La evidencia saltaba a la vista: la solidaridad le vino a Juan José Millás de gente que, como Albert Boadella, todavía tenía presente aquella época de sables a medio desenvainar que se habían hecho titulares de la patria de los españoles, y titulares también del honor, un mundo encerrado en sí mismo, víctima de la peligrosa patología de los autosuficientes, una gripe tan grave. Así que Juan José Millás encubó una gripe atosigante que se metió dentro de su piel y de su abrigo, y andaba por la ciudad pidiendo perdón por si interrumpía con su tos el paso de los transeúntes. Antes de su comparecencia judicial en el juzgado militar de Barcelona, el pasado jueves, muchos de sus amigos hicieron la antigua confabulación telefónica: había que estar allí, en Pau Clarís, 160, arropando a Juan José Millás. ¿Por el frío, por la gripe, sólo por la denuncia? Aquí está otra vez el verso de John Donne: cuando las campanas se ponen a rechinar, cuando se hacen sólidos estos desafueros en virtud de los cuales un ciudadano que escribe no puede tocar la estrella de un militar, esas campanas rechinan por cualquiera que tiene una pluma y la usa en un país democrático donde la vida civil rige las fórmulas de la convivencia.
¿Qué hubiera pasado si la denuncia contra el artículo que escribió Millás para expresar su opinión sobre graves irregularidades cometidas por militares hubieran sido opiniones acerca de lo que pasa en un partido político o en un club de la terdera edad? ¿El trámite que llevó Millás al juzgado, con su parafernalia de citaciones, primeras y segundas instancias, intimidación y gripe, hubiera tenido esa celeridad, tal consecuencia? ¿Si un ciudadano civil hubiera sido tan diestro como este militar que le denunció se hubiera tramitado el papeleo?

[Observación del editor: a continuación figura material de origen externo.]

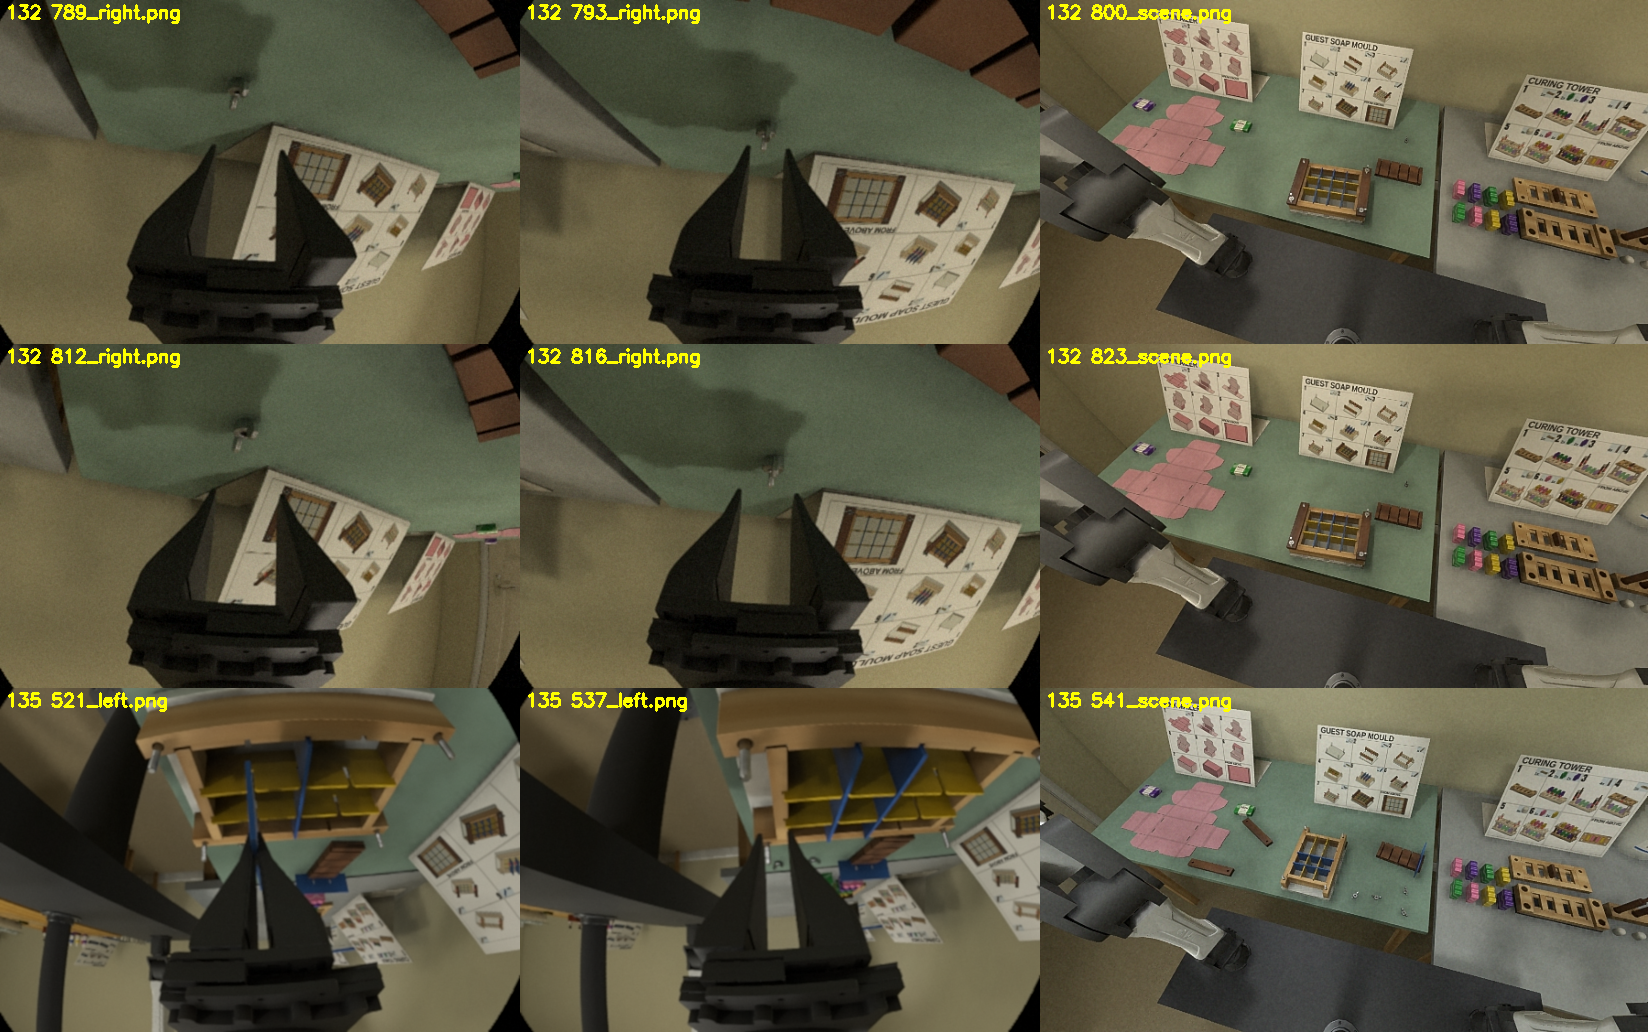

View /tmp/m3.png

Lo que le ha pasado a Millás no es una simple gripe; como se decía en las revistas progresistas de antes, éste es un epifenómeno de nuestro tiempo: vino la democracia, aquí está, ya no hay un ministro del Ejército, ni se oyen sables en los alrededores de los cuarteles, ni siquiera sabemos quién es el capitán general de Canarias. Pero esta patrimonialización de lo que hace el Ejército del secreto sobre lo que pasa dentro de los cuarteles -los casos Miravete que se conocen, los que no se conocen- mantiene esta institución con su aire de dama intocable que rechaza incluso la opinión ajena sobre lo que hace más público. Lo que le pasó a Millás no es un simple resfriado de un escritor irónico que rompe el espejo para ofrecer su paradoja: le puede pasar a cualquiera, como una gripe.